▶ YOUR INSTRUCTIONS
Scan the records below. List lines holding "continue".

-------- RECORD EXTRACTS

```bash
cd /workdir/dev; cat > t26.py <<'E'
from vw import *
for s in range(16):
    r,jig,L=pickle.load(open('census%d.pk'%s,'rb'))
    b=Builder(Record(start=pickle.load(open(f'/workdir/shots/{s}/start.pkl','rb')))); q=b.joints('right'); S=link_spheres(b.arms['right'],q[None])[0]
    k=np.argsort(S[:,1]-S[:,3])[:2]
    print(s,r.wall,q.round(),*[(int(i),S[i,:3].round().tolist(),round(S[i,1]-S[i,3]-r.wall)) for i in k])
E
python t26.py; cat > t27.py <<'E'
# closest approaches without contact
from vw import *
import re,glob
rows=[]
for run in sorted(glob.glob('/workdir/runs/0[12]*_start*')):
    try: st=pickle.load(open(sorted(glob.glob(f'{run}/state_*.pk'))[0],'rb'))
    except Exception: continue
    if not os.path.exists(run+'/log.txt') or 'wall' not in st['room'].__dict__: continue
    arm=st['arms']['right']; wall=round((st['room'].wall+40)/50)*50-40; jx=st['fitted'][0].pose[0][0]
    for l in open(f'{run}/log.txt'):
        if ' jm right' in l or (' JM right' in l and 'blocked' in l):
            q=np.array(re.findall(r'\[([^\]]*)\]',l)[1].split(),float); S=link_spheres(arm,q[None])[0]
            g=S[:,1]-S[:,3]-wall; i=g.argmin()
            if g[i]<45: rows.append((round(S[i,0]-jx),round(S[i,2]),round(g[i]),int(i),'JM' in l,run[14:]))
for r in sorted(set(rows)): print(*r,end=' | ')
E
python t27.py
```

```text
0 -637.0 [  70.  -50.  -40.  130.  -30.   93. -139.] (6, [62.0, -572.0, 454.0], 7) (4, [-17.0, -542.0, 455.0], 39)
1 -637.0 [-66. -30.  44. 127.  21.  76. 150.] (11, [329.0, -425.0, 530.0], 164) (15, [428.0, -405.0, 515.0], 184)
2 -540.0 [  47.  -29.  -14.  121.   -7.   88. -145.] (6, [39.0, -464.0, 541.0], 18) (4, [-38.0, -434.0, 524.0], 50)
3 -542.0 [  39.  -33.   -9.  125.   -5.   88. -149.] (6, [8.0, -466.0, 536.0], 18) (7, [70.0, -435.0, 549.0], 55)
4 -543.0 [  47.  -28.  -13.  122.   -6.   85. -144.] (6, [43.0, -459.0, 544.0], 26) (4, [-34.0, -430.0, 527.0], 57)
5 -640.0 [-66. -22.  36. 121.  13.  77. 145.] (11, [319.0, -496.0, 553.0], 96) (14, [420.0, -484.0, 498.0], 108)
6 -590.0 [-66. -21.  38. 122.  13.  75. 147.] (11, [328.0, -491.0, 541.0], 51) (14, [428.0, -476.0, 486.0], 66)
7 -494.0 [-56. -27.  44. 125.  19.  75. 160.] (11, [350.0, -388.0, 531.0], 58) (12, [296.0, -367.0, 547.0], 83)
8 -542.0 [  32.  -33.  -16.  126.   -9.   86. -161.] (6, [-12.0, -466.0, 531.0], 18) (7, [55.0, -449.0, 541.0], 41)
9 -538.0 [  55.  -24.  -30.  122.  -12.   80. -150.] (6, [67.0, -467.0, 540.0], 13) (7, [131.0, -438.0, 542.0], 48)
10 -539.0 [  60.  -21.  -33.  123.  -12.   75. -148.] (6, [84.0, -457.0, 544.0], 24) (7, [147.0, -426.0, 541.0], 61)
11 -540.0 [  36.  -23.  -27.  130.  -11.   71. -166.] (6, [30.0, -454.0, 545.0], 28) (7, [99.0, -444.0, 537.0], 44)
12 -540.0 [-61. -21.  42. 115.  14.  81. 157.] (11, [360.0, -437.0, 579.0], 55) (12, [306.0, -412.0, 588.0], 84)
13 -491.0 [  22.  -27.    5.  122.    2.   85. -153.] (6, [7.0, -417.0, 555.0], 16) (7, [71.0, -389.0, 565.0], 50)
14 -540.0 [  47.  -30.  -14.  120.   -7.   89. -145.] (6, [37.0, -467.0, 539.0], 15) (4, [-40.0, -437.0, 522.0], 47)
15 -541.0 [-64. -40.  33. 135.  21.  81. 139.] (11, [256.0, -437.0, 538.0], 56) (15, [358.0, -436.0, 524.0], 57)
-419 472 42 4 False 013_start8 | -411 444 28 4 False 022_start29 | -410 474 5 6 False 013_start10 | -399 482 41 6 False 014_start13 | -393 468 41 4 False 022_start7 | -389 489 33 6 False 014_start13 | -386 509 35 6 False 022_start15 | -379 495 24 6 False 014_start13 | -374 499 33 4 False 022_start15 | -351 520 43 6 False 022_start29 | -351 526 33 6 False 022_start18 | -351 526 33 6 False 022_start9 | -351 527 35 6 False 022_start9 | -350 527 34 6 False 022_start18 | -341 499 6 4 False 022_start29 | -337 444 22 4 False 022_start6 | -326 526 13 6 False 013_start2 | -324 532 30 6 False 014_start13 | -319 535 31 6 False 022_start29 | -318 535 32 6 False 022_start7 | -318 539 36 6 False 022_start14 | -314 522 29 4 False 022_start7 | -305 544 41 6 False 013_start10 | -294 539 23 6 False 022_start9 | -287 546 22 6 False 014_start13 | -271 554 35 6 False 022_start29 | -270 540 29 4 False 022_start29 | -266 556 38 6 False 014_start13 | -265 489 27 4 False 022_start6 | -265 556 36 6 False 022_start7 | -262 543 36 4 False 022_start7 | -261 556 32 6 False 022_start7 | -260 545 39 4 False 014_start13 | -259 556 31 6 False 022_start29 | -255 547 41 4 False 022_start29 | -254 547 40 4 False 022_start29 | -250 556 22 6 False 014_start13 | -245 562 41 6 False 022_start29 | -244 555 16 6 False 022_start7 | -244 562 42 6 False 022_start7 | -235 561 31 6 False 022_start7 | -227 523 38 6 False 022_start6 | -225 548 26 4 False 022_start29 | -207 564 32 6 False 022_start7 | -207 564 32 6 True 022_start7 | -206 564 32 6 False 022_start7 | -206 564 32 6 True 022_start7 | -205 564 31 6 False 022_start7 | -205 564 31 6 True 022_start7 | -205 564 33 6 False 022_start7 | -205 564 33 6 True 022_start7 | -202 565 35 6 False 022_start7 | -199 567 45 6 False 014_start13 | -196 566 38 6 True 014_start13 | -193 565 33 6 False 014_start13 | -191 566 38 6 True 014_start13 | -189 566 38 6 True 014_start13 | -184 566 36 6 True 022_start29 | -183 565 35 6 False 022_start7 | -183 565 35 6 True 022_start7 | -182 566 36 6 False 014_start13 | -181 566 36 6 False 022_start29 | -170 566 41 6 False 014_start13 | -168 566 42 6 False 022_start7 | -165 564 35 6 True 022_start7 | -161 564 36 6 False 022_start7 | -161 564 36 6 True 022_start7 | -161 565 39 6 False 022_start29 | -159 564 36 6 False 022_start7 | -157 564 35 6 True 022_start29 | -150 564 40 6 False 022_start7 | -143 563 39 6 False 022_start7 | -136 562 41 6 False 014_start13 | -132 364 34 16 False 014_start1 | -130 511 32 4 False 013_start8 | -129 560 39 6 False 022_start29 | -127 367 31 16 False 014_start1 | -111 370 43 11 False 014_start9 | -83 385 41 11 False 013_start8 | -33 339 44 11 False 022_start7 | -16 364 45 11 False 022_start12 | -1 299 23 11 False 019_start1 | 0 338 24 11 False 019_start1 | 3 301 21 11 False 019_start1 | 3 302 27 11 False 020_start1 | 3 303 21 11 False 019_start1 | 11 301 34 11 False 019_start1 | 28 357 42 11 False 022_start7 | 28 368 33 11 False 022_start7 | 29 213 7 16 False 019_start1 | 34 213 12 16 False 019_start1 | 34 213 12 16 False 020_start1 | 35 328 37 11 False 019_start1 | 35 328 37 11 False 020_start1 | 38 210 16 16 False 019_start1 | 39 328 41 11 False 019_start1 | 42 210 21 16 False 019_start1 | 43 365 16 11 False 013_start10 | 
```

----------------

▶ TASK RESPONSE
    except Exception: continue
    if not os.path.exists(run+'/log.txt') or 'wall' not in st['room'].__dict__: continue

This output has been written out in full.